On Saturday, the MLBPA even went so far as to cut down several of its asks in an attempt to better negotiate with the owners. Ownership would still have been getting an easy revenue win on their side. But rather than making progress with its own Monday deadline set, the owners rejected it almost outright; their counterproposal was a slap in the face, offering only $1 million more on one year of CBT thresholds. It almost pushed the players away from the bargaining table entirely.
This should be the chart that everyone keeps in mind when discussing the negotiations:
Not to mention keeping up with the sport’s growth overall… where just talking keeping up with inflation here. https://t.co/b6B1kChoBs pic.twitter.com/msKQZhKgsn
— Eno Sarris (@enosarris) February 25, 2022
Ownership refuses to keep up with mere inflation in compensating the actual people who market their product. The players are not asking for the moon, and yet that’s still not enough for the Scrooge McDucks of the world. For as much as ownership likes to talk about some overall figures increasing in their recent proposals, they’re not actually commensurate raises. And as Sean Forman of Baseball Reference noted, they really aren’t saving themselves that much by refusing to increase salaries accordingly:
I keep plugging $50k x 25 into my calculator because I can't believe the owners are quibbling over $1.25m / team and I assume I must be off by a zero somewhere. https://t.co/Et1prT8sdW
— Sean Forman (@sean_forman) March 1, 2022
They’d be getting extra revenue from expanded playoffs too (playoffs that even then, they tried to push to an extravagant number), and again, that’s still not enough.
It also shouldn’t be forgotten that these deadlines were solely created by MLB owners without union consultation. February 28th was initially the latest that MLB said they would continue negotiating while keeping Opening Day on the schedule. It was a deadline of their own making; as a reminder, MLB announced on July 6, 2020 that its pandemic/bargaining-delayed Opening Day would be July 23rd. The MLBPA never indicated that they needed the whole March slate to get ready, but, well, MLB said the deadline was the deadline. By the early afternoon of that day, reports were already out confirming that MLB was OK with letting April games go by the wayside, and that really should’ve signaled to all what was on the horizon.
So here we are. The Yankees were scheduled to begin play on March 31st against the Rangers in Texas. That will not happen, and neither that nor any of the other cancelled games in the first two series will be made up.
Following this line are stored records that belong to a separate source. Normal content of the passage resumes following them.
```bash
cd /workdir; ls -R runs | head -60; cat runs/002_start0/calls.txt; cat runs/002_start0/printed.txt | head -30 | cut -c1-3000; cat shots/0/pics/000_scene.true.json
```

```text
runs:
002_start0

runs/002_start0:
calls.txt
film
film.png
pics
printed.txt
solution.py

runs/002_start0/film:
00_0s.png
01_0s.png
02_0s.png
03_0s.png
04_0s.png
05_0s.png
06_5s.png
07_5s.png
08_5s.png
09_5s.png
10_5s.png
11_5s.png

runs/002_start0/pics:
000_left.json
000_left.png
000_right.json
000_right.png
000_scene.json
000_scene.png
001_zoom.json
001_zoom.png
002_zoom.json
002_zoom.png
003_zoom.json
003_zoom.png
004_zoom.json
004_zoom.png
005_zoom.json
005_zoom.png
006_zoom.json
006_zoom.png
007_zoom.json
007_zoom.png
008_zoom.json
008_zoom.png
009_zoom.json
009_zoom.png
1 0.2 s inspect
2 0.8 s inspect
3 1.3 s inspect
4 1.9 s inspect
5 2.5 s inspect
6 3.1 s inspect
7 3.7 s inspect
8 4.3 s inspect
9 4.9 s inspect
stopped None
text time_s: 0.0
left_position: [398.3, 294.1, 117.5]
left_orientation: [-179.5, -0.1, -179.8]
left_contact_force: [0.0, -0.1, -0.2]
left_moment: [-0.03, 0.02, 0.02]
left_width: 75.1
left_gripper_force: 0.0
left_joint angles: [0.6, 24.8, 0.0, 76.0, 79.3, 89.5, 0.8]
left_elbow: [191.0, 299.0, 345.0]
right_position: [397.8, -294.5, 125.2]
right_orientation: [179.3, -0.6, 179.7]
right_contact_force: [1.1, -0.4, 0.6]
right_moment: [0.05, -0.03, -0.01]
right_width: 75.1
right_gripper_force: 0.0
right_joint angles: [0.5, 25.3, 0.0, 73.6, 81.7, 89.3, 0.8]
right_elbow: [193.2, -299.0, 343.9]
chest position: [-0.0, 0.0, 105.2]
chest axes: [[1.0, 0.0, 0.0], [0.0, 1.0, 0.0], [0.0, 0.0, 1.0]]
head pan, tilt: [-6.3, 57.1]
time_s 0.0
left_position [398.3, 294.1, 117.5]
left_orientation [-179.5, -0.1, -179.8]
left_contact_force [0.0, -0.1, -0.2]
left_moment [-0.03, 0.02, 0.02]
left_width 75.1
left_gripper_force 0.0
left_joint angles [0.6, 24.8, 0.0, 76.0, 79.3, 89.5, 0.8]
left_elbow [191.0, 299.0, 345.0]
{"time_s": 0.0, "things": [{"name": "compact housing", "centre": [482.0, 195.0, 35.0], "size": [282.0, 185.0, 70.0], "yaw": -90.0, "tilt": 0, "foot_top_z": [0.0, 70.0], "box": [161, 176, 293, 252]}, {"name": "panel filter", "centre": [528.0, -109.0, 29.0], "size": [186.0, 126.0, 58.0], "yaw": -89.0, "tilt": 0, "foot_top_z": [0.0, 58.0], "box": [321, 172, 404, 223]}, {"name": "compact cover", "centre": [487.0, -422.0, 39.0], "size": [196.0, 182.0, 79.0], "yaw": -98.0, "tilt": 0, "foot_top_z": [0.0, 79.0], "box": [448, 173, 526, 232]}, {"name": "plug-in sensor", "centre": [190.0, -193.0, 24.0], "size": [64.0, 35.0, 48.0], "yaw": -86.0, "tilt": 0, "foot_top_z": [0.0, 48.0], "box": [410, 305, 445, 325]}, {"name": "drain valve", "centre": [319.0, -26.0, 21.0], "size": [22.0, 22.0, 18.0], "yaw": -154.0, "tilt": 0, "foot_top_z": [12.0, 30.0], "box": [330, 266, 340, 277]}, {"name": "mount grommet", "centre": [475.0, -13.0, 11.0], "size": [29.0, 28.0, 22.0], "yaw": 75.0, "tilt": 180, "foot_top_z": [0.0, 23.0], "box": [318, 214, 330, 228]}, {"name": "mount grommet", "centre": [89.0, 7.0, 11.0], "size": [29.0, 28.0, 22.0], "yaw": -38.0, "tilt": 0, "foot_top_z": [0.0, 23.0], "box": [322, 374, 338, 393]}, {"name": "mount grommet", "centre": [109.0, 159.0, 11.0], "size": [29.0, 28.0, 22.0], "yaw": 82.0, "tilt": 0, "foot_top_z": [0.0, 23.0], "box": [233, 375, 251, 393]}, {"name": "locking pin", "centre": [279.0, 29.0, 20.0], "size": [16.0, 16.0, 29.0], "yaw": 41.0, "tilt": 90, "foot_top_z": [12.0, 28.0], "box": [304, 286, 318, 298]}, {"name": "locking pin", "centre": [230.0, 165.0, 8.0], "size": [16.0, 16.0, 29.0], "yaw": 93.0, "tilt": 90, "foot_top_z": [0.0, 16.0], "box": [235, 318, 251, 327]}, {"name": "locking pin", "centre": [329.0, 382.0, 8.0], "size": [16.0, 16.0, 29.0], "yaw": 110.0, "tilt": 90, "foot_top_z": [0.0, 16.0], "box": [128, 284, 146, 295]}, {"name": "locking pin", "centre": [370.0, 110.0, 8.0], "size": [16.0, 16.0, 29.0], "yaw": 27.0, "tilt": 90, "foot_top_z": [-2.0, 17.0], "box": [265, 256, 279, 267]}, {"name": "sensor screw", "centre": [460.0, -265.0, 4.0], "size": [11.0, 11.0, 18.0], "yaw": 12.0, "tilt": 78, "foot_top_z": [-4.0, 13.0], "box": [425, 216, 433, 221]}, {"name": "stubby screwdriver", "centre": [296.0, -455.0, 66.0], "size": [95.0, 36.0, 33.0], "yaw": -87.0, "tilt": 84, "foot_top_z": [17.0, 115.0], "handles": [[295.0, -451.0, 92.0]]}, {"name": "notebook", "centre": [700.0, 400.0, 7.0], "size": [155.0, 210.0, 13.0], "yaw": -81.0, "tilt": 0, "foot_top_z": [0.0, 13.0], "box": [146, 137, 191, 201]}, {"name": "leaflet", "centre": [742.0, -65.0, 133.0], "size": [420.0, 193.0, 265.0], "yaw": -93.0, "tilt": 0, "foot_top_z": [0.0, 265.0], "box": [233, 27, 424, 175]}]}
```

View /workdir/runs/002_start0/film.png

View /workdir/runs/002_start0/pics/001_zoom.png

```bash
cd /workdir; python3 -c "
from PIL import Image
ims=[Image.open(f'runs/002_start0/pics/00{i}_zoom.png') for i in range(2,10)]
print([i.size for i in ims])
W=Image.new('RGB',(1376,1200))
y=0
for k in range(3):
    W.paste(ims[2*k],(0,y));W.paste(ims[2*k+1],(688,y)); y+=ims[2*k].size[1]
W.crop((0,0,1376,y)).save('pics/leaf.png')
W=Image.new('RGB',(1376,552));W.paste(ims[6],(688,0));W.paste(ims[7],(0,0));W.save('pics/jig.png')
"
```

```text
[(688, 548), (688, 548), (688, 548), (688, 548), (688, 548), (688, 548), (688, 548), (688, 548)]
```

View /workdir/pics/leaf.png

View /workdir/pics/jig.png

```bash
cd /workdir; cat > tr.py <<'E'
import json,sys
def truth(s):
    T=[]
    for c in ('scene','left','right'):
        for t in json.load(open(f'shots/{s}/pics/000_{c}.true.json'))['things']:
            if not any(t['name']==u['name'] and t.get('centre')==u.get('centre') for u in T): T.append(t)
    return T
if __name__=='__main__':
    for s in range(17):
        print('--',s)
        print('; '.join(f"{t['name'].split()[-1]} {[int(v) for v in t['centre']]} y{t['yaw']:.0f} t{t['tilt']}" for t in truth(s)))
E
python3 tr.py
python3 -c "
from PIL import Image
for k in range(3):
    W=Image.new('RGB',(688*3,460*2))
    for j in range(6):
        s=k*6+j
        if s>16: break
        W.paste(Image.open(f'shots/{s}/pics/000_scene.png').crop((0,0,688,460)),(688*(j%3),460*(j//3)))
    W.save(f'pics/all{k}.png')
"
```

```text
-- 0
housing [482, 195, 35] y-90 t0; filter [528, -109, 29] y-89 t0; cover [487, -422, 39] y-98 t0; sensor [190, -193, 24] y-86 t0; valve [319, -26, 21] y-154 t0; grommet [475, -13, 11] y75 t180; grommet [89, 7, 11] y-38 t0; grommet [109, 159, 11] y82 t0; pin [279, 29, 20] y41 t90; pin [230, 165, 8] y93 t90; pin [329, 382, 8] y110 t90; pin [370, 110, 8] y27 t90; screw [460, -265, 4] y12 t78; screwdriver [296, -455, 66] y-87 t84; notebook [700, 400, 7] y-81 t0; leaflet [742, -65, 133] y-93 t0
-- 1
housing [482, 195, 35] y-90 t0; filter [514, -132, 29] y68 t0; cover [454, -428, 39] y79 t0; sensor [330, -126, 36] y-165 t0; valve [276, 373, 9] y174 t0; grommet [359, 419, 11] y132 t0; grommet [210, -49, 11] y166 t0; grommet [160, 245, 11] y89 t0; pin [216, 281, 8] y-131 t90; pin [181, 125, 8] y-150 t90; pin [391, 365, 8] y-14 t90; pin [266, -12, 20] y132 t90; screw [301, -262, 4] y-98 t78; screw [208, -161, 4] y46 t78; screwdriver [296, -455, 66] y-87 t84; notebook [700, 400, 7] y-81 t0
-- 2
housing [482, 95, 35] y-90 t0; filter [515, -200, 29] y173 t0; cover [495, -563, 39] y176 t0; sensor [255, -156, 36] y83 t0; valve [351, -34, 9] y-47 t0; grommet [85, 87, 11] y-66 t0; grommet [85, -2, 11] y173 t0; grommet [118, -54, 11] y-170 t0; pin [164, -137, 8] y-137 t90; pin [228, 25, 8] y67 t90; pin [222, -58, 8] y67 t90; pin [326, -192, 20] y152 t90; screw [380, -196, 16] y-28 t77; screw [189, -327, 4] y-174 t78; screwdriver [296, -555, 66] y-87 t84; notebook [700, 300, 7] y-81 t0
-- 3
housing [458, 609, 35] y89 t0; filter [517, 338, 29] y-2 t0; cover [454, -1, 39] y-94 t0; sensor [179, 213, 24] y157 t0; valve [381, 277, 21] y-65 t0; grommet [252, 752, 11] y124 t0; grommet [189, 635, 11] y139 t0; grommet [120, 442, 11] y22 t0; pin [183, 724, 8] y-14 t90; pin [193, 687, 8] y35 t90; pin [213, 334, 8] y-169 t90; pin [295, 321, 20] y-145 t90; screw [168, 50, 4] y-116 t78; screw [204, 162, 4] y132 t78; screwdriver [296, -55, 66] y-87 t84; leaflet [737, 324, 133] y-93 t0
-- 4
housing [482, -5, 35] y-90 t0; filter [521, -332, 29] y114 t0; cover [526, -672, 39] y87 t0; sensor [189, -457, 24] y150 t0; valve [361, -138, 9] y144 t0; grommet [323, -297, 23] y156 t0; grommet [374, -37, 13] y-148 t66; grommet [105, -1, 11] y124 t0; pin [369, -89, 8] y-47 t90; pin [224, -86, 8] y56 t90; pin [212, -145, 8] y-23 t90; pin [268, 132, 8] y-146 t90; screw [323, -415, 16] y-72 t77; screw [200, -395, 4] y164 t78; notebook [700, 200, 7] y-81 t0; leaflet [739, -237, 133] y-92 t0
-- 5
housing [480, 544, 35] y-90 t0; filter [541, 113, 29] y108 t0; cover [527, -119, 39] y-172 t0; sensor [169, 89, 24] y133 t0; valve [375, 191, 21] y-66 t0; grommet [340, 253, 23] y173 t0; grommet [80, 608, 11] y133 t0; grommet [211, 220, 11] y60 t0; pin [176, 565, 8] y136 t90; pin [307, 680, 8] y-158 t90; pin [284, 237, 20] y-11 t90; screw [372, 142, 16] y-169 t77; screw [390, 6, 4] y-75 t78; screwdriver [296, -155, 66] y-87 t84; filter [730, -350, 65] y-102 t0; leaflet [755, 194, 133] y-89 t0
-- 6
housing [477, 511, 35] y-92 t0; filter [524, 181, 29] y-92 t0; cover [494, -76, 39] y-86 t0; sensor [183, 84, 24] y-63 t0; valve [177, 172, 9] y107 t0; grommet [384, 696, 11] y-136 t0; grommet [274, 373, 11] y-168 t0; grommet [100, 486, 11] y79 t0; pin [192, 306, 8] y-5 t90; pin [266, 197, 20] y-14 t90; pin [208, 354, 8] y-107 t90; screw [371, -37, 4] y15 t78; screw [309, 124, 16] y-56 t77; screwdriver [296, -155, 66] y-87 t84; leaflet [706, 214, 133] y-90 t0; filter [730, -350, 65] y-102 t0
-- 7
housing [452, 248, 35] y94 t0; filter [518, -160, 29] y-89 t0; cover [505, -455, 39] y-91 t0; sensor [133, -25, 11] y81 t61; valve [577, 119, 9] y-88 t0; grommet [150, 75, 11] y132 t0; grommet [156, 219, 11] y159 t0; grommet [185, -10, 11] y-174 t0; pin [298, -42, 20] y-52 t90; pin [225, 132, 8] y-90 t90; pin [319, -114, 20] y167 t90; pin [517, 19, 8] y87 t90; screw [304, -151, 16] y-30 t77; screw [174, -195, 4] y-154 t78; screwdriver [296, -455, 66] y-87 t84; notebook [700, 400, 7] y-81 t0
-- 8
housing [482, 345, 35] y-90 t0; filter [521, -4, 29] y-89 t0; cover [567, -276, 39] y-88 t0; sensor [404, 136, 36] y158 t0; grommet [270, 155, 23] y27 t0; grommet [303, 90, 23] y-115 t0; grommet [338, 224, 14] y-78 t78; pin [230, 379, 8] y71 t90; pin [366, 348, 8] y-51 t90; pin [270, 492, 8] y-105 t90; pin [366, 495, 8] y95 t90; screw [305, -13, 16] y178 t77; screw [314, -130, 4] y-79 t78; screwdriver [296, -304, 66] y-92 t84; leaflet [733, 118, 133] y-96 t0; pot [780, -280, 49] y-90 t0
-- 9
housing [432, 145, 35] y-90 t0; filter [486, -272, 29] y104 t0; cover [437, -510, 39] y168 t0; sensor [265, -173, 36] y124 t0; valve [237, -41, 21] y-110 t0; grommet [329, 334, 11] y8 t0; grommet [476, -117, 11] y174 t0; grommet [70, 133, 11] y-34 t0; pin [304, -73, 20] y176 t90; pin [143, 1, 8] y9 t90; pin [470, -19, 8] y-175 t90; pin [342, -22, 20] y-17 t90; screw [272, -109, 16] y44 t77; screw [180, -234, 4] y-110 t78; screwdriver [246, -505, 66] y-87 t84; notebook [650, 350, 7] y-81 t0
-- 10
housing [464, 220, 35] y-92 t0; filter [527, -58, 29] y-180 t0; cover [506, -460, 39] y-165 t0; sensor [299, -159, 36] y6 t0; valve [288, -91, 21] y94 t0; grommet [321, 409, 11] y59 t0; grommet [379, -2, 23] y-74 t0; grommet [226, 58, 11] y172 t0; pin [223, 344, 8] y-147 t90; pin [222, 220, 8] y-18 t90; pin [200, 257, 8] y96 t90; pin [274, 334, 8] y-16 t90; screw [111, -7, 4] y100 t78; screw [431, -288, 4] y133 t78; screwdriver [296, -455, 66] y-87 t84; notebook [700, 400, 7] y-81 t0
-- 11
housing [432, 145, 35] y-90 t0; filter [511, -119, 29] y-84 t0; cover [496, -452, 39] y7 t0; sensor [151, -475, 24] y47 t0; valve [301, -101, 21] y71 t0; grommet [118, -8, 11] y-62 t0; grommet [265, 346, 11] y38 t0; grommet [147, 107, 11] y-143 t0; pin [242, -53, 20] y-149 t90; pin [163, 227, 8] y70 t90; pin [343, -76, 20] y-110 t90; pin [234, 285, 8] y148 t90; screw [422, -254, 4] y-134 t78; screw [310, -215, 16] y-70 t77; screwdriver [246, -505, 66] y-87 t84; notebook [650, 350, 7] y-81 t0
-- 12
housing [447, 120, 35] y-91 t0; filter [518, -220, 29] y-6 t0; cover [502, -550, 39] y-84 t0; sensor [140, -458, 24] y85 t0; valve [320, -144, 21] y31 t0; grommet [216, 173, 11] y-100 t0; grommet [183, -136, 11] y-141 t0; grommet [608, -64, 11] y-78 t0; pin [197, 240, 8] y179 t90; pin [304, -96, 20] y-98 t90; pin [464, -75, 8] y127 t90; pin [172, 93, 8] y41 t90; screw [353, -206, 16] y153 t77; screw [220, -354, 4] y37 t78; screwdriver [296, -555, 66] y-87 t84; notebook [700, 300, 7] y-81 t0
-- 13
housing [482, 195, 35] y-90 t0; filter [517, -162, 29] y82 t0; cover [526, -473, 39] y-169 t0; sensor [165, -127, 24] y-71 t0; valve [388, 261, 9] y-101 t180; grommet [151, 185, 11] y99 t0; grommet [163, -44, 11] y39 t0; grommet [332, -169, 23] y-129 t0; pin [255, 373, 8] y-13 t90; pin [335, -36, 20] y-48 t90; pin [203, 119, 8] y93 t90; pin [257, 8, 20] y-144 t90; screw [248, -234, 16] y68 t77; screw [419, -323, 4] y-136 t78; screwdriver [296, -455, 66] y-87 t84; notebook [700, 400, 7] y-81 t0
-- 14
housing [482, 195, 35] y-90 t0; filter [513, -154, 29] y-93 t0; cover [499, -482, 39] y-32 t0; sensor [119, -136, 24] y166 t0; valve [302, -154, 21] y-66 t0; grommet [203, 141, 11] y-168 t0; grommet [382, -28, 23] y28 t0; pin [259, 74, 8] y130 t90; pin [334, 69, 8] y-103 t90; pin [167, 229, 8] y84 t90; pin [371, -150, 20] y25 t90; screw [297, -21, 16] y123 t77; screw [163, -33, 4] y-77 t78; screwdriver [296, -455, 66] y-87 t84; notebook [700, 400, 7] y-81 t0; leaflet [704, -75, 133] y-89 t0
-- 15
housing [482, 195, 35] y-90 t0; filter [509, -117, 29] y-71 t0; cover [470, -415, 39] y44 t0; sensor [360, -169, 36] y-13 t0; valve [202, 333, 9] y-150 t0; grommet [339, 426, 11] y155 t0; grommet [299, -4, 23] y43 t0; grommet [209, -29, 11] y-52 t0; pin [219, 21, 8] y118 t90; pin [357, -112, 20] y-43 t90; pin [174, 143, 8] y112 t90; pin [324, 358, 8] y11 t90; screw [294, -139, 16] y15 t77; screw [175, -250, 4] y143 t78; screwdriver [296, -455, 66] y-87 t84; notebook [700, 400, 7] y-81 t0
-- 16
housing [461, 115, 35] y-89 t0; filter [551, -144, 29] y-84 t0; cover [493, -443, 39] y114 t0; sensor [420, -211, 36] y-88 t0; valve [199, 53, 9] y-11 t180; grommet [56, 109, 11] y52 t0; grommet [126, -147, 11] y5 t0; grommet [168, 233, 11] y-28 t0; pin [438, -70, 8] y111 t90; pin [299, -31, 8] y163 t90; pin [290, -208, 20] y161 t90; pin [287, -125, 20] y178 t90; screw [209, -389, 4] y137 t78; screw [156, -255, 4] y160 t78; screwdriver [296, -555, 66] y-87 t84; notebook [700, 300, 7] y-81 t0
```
At this point, whenever we’ll have baseball again just seems to depend on which exact fraction of the standard 162-game schedule is financially acceptable to owners (if they even deign to start actually negotiating again). Lovely.
The past 24 hours feel like nothing more than a master class by the league in trying to act like they cared about getting a deal done in time to save Opening Day.
— Britt Ghiroli (@Britt_Ghiroli) March 1, 2022
There might not be any Major League Baseball to follow in the immediate future, but we at Pinstripe Alley will continue to do our best to provide compelling daily programming. There will still be prospect news and minor league action to discuss, and I’m sure the labor unrest won’t be fully quiet. Maybe something good will happen and we’ll get a sense of when Opening Day might actually come around, if it does at all.
Hope is all we currently have going for us, but unfortunately, it’s the hope that billionaire owners learn a lesson about screwing over a workforce. That doesn’t always come to pass, and so for now, we must all be crushed by their collective boot.